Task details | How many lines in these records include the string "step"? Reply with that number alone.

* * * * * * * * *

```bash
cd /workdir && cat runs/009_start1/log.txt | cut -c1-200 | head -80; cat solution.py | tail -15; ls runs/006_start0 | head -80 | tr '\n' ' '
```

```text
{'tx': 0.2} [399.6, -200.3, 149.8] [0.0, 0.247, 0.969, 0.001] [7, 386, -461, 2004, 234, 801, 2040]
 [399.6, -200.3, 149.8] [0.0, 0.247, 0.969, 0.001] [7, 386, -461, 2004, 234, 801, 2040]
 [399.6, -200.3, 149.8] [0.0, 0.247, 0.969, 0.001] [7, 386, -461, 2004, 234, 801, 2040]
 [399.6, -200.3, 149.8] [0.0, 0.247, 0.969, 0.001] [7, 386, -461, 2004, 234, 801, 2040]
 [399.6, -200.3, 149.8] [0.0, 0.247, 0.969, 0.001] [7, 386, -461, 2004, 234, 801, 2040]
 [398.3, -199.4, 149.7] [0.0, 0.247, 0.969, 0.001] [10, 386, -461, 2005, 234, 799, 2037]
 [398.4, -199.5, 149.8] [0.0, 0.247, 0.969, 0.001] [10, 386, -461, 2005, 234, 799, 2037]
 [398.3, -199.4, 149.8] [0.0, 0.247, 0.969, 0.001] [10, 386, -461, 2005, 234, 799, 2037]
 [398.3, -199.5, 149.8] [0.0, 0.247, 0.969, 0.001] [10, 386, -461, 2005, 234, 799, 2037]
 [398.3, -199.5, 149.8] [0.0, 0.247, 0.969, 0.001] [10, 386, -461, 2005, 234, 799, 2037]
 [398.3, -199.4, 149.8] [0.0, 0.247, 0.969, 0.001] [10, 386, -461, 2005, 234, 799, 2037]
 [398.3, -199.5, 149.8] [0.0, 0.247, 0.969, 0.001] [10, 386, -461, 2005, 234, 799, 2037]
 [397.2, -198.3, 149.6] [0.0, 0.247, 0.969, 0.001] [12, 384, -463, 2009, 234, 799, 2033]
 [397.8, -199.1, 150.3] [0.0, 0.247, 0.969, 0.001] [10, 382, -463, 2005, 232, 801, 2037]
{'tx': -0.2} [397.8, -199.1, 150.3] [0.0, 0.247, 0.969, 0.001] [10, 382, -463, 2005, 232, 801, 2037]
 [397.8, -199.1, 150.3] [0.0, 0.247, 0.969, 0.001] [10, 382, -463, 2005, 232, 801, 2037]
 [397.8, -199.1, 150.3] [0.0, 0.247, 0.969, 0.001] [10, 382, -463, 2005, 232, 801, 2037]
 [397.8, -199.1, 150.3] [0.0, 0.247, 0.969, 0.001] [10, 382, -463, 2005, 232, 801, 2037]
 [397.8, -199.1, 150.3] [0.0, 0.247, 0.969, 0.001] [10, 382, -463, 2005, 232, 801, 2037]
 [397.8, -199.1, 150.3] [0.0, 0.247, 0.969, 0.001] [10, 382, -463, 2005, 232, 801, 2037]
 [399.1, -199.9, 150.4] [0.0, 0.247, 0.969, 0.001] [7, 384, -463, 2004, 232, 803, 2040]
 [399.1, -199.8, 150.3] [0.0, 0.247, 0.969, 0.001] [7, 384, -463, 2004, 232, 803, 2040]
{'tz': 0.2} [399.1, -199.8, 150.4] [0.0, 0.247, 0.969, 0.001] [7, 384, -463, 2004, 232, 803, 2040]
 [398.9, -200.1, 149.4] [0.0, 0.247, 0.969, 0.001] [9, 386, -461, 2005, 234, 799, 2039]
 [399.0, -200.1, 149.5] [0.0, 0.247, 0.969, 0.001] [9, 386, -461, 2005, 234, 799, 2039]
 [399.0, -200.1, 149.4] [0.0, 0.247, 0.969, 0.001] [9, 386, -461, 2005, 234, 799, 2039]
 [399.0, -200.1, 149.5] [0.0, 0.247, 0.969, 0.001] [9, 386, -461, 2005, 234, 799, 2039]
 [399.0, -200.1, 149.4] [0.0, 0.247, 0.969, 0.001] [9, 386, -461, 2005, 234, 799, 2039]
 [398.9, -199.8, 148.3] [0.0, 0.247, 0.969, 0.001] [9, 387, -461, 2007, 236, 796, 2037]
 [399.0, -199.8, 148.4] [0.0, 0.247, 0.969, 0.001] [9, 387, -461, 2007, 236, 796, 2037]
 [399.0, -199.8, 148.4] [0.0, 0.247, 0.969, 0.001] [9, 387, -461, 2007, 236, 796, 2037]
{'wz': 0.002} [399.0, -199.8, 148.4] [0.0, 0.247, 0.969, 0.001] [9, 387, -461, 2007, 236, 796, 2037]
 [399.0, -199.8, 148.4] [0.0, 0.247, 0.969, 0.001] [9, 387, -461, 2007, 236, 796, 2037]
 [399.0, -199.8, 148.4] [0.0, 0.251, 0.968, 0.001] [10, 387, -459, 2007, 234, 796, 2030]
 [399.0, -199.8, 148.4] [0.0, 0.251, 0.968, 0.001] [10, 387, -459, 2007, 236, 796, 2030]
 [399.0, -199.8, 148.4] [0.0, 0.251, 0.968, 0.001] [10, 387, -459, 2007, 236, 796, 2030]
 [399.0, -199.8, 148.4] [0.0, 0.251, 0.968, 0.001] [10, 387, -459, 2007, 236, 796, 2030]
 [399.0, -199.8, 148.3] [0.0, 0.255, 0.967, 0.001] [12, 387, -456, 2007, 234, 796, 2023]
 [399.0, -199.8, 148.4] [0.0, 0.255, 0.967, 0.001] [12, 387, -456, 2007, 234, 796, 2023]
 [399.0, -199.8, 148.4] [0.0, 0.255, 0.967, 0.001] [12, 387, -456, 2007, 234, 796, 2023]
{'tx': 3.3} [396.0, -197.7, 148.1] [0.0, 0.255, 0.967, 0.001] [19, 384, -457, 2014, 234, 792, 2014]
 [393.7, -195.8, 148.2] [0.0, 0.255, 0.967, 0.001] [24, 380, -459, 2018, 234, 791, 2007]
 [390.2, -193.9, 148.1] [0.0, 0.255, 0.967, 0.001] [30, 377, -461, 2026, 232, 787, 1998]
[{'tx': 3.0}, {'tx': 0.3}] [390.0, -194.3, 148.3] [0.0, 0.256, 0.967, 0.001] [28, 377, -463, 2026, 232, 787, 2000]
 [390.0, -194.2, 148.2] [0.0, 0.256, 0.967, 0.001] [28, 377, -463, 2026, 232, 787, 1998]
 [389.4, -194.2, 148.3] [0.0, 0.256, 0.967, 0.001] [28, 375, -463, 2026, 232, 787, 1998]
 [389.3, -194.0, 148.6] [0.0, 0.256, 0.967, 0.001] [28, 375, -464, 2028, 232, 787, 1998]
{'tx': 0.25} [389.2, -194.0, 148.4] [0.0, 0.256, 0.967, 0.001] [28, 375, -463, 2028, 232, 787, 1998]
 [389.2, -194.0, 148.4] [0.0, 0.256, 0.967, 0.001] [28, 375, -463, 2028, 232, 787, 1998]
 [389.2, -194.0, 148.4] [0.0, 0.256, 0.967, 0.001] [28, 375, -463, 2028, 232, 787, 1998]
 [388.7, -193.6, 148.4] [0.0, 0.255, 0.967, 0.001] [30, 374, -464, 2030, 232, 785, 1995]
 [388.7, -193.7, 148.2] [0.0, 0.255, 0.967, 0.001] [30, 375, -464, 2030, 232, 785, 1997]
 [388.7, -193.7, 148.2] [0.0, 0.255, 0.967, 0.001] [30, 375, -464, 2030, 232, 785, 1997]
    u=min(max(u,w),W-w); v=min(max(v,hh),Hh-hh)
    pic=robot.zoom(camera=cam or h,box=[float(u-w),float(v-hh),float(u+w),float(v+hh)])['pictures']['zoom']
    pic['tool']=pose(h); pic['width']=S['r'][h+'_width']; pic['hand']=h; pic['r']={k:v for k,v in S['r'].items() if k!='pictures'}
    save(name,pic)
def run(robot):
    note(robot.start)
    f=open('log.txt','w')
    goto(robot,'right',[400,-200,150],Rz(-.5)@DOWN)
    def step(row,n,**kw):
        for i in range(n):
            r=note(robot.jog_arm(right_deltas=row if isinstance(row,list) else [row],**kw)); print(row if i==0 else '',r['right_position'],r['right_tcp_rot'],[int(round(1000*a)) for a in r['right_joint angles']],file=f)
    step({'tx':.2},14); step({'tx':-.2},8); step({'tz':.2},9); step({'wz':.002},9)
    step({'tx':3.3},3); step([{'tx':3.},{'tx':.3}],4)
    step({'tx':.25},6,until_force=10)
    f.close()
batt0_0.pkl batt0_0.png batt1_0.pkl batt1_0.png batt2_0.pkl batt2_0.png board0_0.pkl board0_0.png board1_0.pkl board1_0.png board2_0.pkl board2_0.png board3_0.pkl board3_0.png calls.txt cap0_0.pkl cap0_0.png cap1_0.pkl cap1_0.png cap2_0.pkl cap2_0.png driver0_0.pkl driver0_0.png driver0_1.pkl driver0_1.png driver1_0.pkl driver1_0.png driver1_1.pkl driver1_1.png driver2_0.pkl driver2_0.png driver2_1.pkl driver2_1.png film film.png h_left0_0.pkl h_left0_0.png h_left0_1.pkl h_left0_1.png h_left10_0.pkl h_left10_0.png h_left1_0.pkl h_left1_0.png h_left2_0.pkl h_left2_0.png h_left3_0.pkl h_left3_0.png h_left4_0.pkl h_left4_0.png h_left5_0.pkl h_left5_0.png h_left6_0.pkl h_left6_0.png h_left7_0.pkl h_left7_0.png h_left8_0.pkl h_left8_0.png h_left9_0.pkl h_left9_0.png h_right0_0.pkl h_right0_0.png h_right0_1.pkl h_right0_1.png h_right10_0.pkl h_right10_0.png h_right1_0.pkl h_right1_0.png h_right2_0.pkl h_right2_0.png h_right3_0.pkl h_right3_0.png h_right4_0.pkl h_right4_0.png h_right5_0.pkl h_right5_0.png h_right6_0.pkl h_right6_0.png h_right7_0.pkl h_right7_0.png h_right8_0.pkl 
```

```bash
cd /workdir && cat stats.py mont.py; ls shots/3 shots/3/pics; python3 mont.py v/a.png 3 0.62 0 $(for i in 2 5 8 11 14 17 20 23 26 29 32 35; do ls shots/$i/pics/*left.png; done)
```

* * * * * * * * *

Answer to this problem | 4